Once I knew the word for the problem, it became a poison that ate away at me, creating a hollow in my stomach so gaping that I barely ate for weeks. It threatened to spill from my tongue every time I opened my mouth. My father haunted the house like a spectre, all pointed edges and loaded silences. Everything felt off-kilter, and I was almost annoyed at my mother for what she was doing to us. But still – I could understand how she hadn’t been able to tell us what was happening to her. The problem seemed too big for our little house. My mother simply hadn’t been able to find a place to put it.
That summer was unusually and blindingly hot. All of the grass in our hook-shaped garden shrivelled and died – it crackled under our feet like cut glass. I couldn’t be outside for longer than half an hour, and even then it was only to cycle to a friend’s house or to feed the hummingbirds.

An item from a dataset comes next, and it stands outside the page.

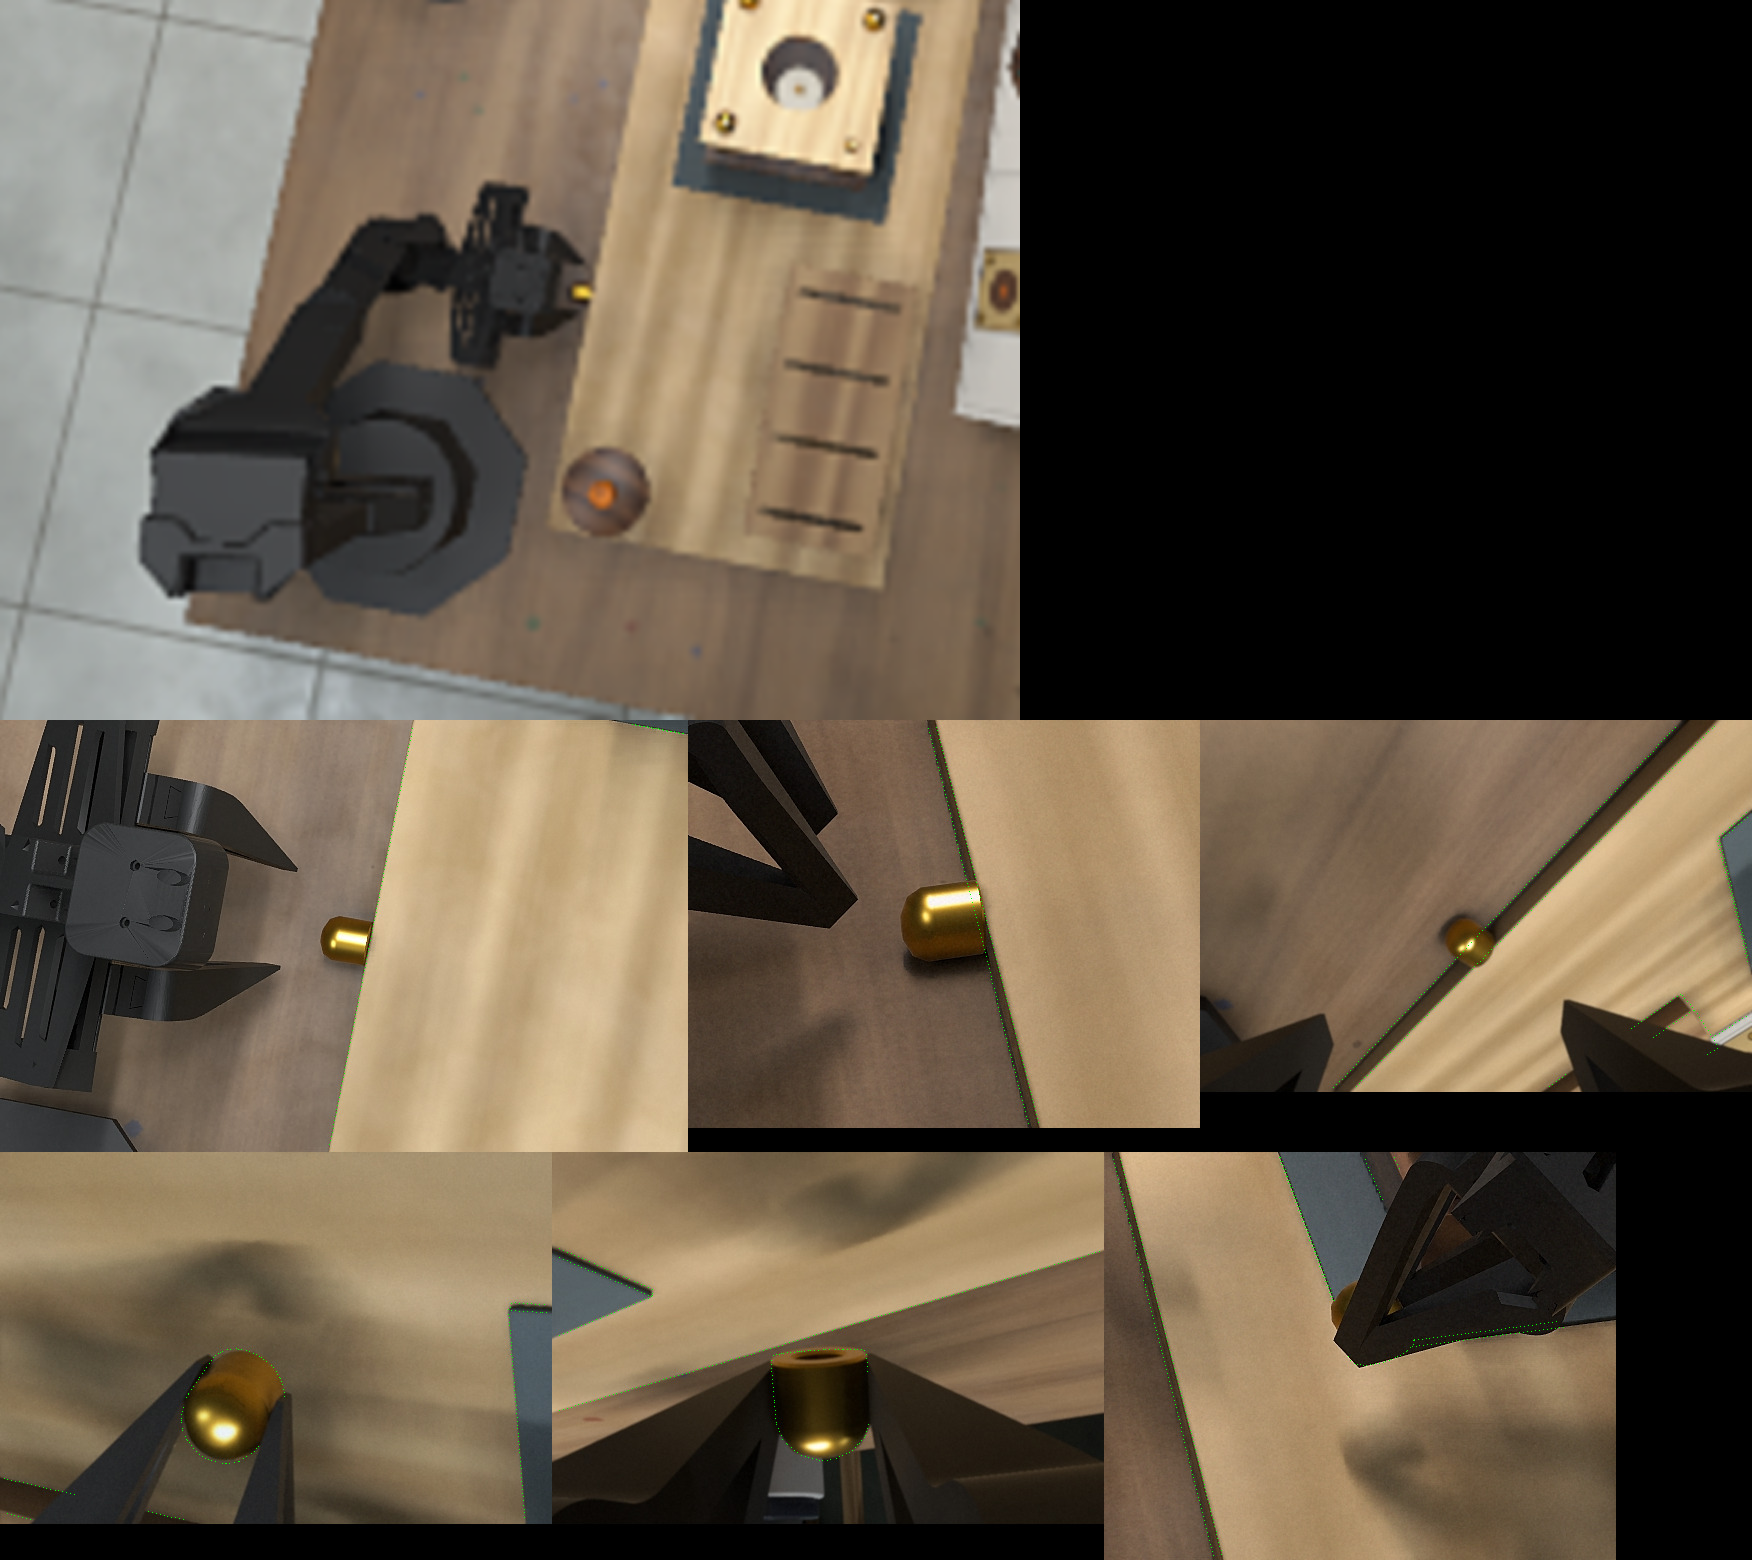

Though there were less of them, they seemed to be the only ones enjoying the heat; they buzzed and whizzed with renewed vigour, their bony bodies dancing with the heatwave.
Nothing much changed at home. Mother’s affliction was rarely discussed. I think both father and I knew that we should do something, anything, send her somewhere or bring someone to us, but she wouldn’t have it. She just wanted to stay at home, to be with us, to be normal, and we felt powerless to deny her that. So we tried to continue as we were, and every time mother got lost or forgot herself or screamed into the mirror, we just felt more and more broken.
One day, she insisted on dragging my grandfather’s old armchair into her bedroom. She positioned it by the window and sank down into it with a sigh, as if she’d been waiting to do so for a very long time. There she’d knit, listen to the radio, or stare at the hook-shaped garden with its old tree and its hummingbirds. One morning, one flew close to the window and paused to look in. My mother pressed her hand to the glass, tears wetting her cheek. She was quieter and more still than she’d been before, but that summer, the woman in the chair was still my mother.
As for me, I went for long bike rides and did chores and grew older as if everything was the same, but nothing was.
The summer eventually cooled, and my mother grew frightened of the things in her room. She no longer recognised my grandmother’s patchwork quilt, or the books on the shelves, or the smiling couple in her wedding photograph. My father removed everything with a sadness so profound that I refused to acknowledge it. Anger was better, safer and less painful. By the bittersweet beginning of fall, with its fiery leaves and smoky evenings, my parents’ room was nothing but an empty shell. It contained only an old armchair and a woman who didn’t recognise me. My father did his best, but she was slipping from us, like a cloud blown across a wide open sky.
One unremarkable morning in October, I tramped across the garden to the hummingbird feeder. The air was crisp and smelt faintly of decay, campfires and petrol. I carried the cold in my bones. When I reached the old tree, I could see that the feeder was still full of sugar water, as I’d already known it would be. The hummingbirds had been steadily disappearing for weeks, but there had always been at least one skipping gaily around the feeder, waiting for me. But today, there was only an absence.
“Migration,” I said out loud, visible breath curling from my mouth.
My mother had taught me the word back in the bright days of spring. “One day, they’ll fly south for the spring, for the warmth,” she’d said. “They’ll leave us, so we have to make the most of their beauty while they’re here.”
I unclipped the feeder from the tree branch and glanced up at my parents’ window. There was my mother’s face; wide, white and vacant as the moon. She was staring at something beyond me, and I realised that she, too, had made the journey from our little house, from our garden, and from our lives. She’d already left for a place where I could only hope it was warmer.